Reckless Gait Patterns

Reckless gaits are seen in patients with impaired postural responses and poor truncal control who do not recognize their instability and take risks that result in falls and injuries. Such patients make inappropriate movements of the feet and trunk when sitting or standing without due caution or monitoring of body posture. The most striking examples occur in frontal dementias such as progressive supranuclear palsy and frontotemporal dementias in which impulsivity and a failure to adapt to the precarious balance are part of the cognitive decline.

Hysterical and Psychogenic Gait Disorders

A gait disorder is one of the commoner manifestations of a psychogenic, functional or hysterical movement disorder. The typical gait patterns encountered include:

The more acrobatic hysterical disorders of gait indicate the extent to which the nervous system is functioning normally and capable of high-level coordinated motor skills and postural control to perform complex maneuvers. Suggestibility, variability, improvement with distraction, and a history of sudden onset or a rapid, dramatic, and complete recovery are common features of psychogenic gait (and movement) disorders in general. A classical discrepancy is illustrated by the Hoover sign in the patient with an apparently paralyzed leg when examined supine. As the patient lifts the normal leg, the examiner places a hand under the “paralyzed” leg and feels the presence (and strength) of synergistic hip extension. The general neurological exam often reveals a variety of other signs suggestive of psychogenic origin such as “give way weakness” and nonphysiological sensory disturbances. One must be cautious in accepting a diagnosis of hysteria, however, because a bizarre gait may be a presenting feature of primary torsion dystonia, and unusual truncal and leg postures may be encountered in truncal and leg tremors. Finally, higher level gait disorders often have a disconnect between the standard neurological exam and the gait pattern.
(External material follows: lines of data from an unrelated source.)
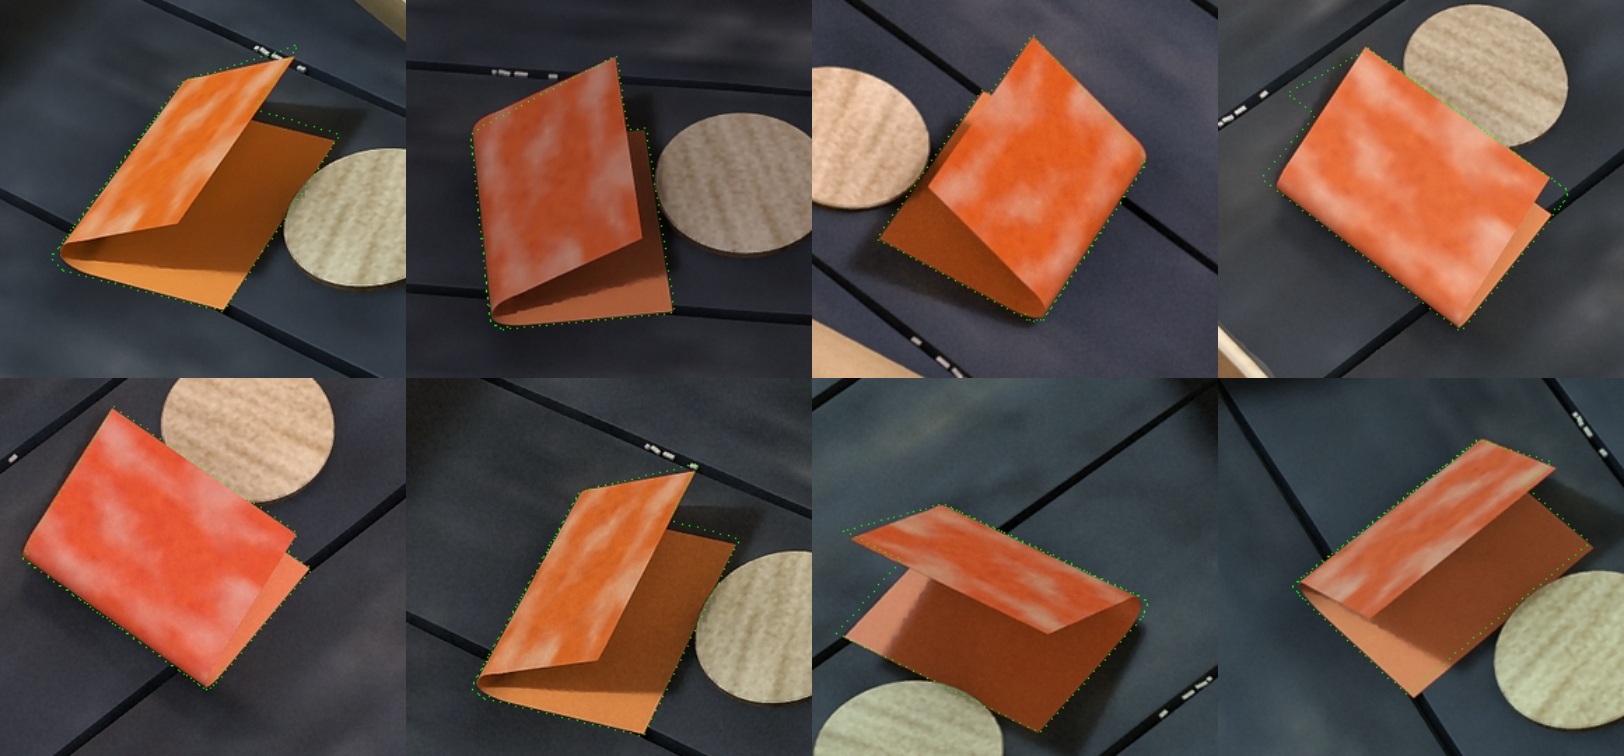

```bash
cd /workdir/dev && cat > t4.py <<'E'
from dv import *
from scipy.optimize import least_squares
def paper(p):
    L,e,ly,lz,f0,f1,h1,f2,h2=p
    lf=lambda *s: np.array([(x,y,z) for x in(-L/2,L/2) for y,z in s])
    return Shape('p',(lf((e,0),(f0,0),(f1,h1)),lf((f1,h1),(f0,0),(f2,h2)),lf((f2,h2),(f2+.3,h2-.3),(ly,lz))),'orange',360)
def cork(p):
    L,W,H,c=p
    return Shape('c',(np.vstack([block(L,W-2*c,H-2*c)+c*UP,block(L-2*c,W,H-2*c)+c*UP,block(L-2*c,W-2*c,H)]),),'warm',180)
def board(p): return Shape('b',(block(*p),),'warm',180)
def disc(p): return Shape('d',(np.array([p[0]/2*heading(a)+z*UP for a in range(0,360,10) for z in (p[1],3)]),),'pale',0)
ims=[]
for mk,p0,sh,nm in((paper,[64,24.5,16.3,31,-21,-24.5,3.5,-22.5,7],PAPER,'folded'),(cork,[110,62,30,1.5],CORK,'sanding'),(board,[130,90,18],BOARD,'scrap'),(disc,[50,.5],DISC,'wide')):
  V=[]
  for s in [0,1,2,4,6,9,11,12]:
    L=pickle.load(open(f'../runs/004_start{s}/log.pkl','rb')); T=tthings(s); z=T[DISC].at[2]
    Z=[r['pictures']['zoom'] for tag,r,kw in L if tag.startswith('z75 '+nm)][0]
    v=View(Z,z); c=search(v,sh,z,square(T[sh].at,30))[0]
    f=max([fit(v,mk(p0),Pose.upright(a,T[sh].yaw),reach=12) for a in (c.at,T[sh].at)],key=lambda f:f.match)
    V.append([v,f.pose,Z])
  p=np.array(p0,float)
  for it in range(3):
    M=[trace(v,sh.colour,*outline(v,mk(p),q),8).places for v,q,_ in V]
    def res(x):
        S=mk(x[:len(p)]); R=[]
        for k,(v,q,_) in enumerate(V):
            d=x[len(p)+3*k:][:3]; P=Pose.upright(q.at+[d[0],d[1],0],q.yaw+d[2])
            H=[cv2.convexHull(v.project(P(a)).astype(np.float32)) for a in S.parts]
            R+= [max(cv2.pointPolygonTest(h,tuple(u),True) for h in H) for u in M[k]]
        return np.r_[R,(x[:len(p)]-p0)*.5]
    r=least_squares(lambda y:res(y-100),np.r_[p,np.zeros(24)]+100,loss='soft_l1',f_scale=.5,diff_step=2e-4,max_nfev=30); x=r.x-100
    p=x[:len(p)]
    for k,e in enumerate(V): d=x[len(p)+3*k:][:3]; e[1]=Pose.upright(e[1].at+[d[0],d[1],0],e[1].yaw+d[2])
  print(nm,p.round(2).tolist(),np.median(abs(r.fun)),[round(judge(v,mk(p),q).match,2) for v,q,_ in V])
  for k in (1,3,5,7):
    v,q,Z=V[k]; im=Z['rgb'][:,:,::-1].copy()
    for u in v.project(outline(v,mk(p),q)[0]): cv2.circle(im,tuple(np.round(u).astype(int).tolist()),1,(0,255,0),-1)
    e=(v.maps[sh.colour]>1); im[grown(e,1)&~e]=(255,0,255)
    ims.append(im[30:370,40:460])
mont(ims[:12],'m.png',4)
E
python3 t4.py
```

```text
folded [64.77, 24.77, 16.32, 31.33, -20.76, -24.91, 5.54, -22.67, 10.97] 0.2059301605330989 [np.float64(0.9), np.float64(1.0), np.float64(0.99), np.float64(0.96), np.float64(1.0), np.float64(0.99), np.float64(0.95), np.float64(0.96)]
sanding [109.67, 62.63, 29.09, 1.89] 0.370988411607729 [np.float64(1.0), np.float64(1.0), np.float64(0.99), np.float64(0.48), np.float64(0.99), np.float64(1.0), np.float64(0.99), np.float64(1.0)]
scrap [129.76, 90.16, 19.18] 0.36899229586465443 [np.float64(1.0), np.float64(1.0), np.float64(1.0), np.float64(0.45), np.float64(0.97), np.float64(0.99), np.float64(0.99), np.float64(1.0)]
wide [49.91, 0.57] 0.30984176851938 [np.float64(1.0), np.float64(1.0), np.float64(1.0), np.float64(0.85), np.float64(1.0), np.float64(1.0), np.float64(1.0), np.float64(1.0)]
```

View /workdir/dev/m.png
Musculoskeletal Disorders and Antalgic Gait

Skeletal Deformity and Joint Disease

Degenerative osteoarthritis of the hip may produce leg shortening in addition to mechanical limitation of leg movement at the hip, giving rise to a waddling gait or a limp. Leg shortening with limping in childhood may be the presenting feature of hemiatrophy due to a cerebral or spinal lesion or spinal dysraphism. Examination of the legs may reveal lower motor neuron signs, sensory loss with trophic ulcers of the feet, and occasionally, upper motor neuron signs such as a brisk knee reflex. Lumbosacral vertebral abnormalities (spina bifida), bony foot deformities, and a cutaneous hairy patch over the lumbosacral region are clues to the diagnosis. In adult life, spinal dysraphism (diastematomyelia with a tethered cord) may first become symptomatic after a back injury, with the development of walking difficulties, leg and lower back pain, neurogenic bladder disturbances, and sensory loss in a leg. Imaging of the spinal canal reveals the abnormality.